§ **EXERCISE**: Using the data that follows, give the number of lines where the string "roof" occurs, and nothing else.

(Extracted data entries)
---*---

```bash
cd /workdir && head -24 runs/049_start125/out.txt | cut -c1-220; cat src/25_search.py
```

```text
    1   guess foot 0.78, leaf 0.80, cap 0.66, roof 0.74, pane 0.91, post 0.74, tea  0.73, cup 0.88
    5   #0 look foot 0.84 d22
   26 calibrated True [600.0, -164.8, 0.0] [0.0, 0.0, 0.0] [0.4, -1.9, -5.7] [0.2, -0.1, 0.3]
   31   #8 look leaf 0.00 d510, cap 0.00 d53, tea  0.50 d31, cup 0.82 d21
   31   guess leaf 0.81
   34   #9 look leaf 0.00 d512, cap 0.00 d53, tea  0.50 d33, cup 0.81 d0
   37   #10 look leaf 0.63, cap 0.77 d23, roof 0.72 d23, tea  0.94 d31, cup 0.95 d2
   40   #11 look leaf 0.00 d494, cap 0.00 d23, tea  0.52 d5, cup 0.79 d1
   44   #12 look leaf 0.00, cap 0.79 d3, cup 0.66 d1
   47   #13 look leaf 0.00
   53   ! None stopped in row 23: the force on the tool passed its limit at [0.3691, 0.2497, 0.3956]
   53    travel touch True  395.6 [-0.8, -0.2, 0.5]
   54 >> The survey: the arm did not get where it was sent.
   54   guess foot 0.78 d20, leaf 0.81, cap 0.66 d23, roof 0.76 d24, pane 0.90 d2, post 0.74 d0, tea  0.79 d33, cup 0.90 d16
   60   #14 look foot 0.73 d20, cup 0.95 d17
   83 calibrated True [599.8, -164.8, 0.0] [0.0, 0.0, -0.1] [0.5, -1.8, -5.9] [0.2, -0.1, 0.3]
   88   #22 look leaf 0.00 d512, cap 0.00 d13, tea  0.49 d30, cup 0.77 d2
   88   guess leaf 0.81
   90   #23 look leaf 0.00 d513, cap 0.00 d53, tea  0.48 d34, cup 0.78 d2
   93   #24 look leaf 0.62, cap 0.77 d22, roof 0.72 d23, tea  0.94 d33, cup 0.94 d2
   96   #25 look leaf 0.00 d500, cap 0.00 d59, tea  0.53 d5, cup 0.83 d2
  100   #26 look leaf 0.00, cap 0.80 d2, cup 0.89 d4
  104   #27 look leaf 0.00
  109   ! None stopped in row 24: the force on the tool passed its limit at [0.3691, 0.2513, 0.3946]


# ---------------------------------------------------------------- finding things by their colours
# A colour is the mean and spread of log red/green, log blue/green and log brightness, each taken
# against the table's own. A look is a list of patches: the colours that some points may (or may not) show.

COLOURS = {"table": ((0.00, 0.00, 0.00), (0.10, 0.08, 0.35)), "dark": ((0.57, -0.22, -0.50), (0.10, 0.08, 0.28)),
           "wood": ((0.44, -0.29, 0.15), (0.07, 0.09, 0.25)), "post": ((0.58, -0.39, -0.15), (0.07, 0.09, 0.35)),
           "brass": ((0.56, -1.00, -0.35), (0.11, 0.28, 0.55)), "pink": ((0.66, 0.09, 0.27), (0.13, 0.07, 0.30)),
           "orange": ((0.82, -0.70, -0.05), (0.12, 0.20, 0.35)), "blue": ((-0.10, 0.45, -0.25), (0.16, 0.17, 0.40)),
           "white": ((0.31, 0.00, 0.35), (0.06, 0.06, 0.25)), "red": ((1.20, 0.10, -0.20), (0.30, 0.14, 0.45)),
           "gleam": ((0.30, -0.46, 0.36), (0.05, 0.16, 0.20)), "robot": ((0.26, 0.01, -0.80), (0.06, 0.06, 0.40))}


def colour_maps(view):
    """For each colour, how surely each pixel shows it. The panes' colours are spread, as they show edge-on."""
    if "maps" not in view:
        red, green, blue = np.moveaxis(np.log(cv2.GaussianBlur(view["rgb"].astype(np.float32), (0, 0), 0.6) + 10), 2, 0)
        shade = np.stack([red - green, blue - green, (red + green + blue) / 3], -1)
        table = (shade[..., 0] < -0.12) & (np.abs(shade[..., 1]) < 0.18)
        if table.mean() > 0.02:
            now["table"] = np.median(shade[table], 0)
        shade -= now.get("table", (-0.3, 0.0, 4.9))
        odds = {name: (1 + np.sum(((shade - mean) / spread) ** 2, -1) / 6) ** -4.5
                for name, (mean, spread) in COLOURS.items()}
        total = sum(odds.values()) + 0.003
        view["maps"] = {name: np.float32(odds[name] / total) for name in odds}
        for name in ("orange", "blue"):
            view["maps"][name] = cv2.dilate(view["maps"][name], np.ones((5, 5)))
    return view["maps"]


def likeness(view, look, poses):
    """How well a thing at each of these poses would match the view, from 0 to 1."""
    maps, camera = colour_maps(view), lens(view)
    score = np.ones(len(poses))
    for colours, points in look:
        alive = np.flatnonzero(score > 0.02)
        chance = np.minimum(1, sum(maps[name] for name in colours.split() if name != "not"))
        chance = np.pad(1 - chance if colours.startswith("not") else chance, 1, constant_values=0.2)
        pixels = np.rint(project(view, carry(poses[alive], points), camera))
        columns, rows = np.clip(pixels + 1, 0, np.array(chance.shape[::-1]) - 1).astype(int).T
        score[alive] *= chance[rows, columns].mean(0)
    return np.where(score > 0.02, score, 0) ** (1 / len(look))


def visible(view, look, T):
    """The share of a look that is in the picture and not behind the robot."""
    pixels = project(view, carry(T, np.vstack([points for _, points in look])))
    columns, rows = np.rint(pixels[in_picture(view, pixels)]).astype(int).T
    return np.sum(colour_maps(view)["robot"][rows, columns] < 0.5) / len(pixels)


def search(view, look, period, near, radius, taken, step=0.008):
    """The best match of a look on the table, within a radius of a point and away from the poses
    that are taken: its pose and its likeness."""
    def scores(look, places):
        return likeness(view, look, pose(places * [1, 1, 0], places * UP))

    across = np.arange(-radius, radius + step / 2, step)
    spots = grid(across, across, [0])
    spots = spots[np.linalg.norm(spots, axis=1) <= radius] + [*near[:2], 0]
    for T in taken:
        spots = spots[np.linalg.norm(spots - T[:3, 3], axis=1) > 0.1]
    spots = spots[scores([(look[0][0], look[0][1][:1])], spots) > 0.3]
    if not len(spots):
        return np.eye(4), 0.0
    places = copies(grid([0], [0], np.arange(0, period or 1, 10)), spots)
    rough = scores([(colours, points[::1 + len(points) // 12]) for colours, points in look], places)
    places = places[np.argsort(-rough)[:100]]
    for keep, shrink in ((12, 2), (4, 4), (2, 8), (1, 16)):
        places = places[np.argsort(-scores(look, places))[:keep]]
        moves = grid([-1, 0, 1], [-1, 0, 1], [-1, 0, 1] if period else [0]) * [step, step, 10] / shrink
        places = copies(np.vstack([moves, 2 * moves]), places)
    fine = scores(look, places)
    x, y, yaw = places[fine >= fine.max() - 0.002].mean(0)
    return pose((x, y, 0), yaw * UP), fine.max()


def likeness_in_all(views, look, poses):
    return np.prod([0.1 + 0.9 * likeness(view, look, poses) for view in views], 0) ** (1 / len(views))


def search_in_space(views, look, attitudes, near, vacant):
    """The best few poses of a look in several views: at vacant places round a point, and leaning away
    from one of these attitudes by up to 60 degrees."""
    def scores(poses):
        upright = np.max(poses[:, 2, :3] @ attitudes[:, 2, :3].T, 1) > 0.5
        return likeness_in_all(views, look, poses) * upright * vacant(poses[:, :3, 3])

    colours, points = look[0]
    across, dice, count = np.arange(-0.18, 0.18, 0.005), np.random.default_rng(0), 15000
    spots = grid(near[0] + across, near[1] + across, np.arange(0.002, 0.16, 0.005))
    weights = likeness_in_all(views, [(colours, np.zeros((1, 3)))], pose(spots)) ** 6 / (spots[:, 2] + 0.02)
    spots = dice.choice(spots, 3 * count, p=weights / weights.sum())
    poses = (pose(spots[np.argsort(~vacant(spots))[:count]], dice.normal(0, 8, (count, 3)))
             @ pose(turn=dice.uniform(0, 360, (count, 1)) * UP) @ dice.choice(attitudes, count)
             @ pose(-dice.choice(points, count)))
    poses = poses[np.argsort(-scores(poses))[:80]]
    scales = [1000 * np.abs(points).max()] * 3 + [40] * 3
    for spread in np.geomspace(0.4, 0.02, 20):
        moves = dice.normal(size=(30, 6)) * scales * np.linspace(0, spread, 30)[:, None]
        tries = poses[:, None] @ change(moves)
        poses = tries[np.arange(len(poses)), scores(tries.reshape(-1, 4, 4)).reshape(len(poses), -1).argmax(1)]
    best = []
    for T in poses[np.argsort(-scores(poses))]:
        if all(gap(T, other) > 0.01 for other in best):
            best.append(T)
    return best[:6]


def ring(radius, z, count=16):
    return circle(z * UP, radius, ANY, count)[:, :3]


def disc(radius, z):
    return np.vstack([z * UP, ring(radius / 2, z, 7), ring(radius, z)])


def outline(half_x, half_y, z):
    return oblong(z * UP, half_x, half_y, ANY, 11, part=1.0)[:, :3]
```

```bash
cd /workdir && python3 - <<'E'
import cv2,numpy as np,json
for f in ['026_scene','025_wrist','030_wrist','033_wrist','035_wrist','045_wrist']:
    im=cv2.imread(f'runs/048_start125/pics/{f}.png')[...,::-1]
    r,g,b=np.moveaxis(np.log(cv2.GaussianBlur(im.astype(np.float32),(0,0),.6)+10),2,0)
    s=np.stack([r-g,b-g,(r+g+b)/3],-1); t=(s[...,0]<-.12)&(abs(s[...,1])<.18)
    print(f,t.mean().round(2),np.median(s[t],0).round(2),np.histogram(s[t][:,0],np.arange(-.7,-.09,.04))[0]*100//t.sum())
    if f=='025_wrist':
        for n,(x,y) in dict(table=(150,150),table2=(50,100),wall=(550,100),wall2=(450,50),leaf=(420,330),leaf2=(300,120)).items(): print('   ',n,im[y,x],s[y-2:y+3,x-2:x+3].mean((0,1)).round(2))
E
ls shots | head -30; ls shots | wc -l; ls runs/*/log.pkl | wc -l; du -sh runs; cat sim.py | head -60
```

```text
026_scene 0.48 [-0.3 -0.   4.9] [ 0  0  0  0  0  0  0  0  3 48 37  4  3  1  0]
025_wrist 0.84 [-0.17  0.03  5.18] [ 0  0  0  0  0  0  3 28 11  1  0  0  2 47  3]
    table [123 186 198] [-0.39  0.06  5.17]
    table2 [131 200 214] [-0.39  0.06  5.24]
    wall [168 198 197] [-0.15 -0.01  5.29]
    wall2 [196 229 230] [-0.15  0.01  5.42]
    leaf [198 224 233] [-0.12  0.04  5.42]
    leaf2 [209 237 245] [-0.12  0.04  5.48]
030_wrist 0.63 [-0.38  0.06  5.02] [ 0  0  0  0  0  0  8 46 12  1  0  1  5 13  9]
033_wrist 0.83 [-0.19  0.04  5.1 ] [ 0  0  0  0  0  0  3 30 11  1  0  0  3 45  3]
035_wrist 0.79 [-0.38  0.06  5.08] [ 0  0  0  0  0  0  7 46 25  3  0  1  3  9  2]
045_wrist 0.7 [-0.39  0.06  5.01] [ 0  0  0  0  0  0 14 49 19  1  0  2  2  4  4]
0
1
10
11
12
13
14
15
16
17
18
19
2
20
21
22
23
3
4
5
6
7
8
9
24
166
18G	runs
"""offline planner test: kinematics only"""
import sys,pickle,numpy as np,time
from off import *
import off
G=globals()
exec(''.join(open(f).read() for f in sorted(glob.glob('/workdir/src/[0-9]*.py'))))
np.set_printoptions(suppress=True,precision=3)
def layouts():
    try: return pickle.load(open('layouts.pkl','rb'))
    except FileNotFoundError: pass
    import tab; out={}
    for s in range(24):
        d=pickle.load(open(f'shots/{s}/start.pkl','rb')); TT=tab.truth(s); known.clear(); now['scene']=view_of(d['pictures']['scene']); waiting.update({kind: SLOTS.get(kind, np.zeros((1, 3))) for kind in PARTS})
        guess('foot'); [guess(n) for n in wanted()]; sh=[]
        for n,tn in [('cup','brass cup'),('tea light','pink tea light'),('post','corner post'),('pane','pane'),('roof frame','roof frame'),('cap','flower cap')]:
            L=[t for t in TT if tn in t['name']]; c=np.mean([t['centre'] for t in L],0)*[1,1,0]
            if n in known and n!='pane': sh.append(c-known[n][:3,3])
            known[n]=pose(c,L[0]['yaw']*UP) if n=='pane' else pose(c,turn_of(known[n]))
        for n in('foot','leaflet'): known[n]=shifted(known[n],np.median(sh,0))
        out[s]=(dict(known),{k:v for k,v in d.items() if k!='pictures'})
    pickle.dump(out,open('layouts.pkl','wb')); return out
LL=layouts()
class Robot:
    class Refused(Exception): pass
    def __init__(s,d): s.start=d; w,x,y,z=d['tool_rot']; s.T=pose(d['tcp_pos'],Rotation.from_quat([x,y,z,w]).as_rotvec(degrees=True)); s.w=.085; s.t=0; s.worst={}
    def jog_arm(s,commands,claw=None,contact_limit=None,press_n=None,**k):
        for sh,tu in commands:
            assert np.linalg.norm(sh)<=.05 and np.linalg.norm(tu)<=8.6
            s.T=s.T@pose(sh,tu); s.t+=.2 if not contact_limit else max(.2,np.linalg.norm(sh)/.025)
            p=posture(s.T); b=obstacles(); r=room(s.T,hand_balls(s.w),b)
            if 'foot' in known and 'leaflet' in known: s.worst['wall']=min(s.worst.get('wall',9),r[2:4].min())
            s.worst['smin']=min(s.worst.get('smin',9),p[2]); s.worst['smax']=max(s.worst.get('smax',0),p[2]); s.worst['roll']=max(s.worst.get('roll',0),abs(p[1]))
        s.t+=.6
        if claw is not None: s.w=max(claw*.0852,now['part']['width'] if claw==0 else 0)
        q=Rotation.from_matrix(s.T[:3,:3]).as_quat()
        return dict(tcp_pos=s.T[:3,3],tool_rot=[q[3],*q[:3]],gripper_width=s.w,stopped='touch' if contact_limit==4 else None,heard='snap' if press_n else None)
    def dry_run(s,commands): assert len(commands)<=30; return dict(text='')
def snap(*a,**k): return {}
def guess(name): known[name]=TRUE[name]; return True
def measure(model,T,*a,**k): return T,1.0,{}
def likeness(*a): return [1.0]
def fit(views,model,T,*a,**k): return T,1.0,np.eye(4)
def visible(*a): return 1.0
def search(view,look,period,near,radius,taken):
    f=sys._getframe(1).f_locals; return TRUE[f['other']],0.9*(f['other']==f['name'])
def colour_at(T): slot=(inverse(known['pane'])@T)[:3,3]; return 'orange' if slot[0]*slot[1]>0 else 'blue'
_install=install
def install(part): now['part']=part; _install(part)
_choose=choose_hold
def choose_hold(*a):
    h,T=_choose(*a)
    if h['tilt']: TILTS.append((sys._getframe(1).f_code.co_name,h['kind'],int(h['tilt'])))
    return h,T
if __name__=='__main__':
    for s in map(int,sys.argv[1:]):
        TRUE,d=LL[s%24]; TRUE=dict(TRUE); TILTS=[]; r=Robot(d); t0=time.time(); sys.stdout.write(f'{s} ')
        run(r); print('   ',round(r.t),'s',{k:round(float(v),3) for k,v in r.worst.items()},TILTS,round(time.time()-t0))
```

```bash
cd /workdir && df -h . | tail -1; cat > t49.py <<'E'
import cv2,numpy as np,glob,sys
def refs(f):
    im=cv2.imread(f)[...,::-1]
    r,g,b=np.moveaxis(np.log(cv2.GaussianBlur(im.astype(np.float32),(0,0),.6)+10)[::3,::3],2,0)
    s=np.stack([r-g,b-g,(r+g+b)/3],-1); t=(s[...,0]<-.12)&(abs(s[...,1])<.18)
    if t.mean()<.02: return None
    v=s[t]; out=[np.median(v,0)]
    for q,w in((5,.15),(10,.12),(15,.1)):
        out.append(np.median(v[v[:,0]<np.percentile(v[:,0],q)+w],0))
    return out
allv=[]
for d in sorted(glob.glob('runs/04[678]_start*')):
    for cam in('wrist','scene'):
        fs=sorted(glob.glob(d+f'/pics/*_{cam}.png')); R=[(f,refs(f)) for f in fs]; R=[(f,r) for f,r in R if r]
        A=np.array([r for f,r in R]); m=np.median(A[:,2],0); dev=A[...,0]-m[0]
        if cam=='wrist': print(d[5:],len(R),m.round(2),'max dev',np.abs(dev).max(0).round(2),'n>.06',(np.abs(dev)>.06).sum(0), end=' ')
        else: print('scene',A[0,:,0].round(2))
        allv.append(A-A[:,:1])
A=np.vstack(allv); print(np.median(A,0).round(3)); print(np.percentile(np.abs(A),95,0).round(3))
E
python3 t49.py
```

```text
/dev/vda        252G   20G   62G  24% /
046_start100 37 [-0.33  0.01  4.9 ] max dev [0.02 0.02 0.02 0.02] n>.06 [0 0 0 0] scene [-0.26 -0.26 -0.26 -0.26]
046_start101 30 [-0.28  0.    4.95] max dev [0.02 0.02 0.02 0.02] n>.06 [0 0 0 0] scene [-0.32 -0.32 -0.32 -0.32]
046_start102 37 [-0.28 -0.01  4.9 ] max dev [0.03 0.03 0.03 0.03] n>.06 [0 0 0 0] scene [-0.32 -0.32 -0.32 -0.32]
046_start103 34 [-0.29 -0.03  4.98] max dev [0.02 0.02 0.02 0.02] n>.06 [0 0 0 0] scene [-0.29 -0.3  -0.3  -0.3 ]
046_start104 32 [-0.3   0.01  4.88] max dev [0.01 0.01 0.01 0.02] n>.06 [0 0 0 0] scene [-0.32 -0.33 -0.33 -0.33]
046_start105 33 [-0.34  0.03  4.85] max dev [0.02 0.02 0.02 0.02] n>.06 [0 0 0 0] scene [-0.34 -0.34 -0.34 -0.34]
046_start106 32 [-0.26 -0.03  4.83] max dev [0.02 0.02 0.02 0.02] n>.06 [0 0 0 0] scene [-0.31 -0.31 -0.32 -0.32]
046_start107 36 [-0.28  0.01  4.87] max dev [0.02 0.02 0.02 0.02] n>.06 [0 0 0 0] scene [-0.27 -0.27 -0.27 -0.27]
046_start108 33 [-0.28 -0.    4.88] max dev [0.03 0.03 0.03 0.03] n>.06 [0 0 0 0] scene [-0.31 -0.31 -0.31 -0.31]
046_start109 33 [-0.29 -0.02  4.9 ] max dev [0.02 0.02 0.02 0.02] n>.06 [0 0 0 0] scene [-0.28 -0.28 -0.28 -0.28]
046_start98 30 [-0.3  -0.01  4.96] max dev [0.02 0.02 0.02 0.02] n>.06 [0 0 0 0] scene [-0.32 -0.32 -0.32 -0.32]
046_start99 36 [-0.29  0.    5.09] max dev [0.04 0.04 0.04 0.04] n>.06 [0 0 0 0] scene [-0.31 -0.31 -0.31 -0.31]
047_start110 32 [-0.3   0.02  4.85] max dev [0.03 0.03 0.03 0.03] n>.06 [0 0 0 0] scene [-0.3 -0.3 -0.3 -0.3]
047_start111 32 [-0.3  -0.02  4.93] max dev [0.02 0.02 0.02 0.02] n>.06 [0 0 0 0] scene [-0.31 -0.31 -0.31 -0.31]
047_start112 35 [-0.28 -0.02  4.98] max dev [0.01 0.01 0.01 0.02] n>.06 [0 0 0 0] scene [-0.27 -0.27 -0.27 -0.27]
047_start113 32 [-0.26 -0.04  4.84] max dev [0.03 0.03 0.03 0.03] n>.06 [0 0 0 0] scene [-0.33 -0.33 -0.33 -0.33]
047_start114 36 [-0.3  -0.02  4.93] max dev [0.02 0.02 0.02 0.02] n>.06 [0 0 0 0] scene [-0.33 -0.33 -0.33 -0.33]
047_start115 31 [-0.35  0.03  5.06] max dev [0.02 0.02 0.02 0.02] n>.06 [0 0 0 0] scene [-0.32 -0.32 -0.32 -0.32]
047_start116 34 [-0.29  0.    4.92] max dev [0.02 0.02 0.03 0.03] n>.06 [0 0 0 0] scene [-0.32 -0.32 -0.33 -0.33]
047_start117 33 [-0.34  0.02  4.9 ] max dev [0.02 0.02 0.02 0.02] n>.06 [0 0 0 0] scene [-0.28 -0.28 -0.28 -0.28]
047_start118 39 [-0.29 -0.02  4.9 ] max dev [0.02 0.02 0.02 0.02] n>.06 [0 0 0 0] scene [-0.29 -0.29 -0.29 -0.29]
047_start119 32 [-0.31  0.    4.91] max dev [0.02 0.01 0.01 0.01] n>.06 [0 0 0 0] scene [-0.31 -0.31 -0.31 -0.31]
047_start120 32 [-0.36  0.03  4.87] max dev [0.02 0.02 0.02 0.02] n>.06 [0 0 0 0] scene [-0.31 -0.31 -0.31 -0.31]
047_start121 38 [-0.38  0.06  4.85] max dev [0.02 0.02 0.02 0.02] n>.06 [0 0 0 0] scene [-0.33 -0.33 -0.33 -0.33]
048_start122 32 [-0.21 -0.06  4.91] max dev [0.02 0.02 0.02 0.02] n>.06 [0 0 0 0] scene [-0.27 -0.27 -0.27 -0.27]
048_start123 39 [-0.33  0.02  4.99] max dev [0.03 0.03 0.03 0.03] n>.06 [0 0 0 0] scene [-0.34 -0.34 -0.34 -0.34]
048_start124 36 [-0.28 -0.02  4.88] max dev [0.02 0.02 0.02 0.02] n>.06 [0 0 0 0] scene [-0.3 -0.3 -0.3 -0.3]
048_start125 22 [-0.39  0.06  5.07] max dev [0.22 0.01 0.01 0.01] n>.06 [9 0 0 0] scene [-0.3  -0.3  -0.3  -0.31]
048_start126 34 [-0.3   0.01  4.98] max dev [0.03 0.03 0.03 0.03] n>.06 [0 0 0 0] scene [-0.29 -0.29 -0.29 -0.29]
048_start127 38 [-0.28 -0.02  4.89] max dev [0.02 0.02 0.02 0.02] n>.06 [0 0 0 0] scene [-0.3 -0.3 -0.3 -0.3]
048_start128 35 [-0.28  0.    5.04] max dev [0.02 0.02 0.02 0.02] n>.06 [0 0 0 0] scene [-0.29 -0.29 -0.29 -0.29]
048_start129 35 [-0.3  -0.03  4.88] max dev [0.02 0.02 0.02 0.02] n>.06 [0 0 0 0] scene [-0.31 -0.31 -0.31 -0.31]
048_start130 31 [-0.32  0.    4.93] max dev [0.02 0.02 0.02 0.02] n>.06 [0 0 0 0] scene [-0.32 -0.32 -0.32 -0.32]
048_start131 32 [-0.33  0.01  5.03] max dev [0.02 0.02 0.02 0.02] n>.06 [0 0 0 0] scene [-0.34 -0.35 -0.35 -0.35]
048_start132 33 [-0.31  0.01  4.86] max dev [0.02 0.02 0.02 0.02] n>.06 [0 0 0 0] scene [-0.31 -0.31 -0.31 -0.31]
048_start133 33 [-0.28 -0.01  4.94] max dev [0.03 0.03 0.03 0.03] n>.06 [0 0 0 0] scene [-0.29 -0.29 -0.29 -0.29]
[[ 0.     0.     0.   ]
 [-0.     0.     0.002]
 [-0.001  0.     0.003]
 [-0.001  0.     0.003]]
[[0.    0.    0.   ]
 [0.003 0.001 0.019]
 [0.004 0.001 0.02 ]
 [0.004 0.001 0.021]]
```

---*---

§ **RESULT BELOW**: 5